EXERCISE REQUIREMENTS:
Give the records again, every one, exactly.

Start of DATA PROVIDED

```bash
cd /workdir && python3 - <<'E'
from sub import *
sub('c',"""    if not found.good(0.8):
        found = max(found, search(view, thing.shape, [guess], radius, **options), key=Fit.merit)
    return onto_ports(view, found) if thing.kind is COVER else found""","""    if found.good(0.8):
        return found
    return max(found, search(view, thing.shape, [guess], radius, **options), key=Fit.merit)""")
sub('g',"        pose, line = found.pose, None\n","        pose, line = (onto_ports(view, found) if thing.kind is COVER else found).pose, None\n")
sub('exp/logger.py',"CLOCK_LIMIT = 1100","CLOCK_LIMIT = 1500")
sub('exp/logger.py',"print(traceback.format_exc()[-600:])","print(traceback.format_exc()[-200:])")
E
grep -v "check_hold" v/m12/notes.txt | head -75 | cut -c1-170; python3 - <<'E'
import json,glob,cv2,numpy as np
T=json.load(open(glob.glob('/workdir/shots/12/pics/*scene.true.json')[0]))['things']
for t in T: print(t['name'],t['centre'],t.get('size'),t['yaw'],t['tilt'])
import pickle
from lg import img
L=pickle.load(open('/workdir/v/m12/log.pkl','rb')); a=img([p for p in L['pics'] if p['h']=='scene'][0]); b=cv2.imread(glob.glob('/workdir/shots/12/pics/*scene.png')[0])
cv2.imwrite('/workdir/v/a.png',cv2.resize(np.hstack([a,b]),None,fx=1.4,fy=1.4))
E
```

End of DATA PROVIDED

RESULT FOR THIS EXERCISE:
```bash
cd /workdir && python3 - <<'E'
from sub import *
sub('c',"""    if not found.good(0.8):
        found = max(found, search(view, thing.shape, [guess], radius, **options), key=Fit.merit)
    return onto_ports(view, found) if thing.kind is COVER else found""","""    if found.good(0.8):
        return found
    return max(found, search(view, thing.shape, [guess], radius, **options), key=Fit.merit)""")
sub('g',"        pose, line = found.pose, None\n","        pose, line = (onto_ports(view, found) if thing.kind is COVER else found).pose, None\n")
sub('exp/logger.py',"CLOCK_LIMIT = 1100","CLOCK_LIMIT = 1500")
sub('exp/logger.py',"print(traceback.format_exc()[-600:])","print(traceback.format_exc()[-200:])")
E
grep -v "check_hold" v/m12/notes.txt | head -75 | cut -c1-170; python3 - <<'E'
import json,glob,cv2,numpy as np
T=json.load(open(glob.glob('/workdir/shots/12/pics/*scene.true.json')[0]))['things']
for t in T: print(t['name'],t['centre'],t.get('size'),t['yaw'],t['tilt'])
import pickle
from lg import img
L=pickle.load(open('/workdir/v/m12/log.pkl','rb')); a=img([p for p in L['pics'] if p['h']=='scene'][0]); b=cv2.imread(glob.glob('/workdir/shots/12/pics/*scene.png')[0])
cv2.imwrite('/workdir/v/a.png',cv2.resize(np.hstack([a,b]),None,fx=1.4,fy=1.4))
E
```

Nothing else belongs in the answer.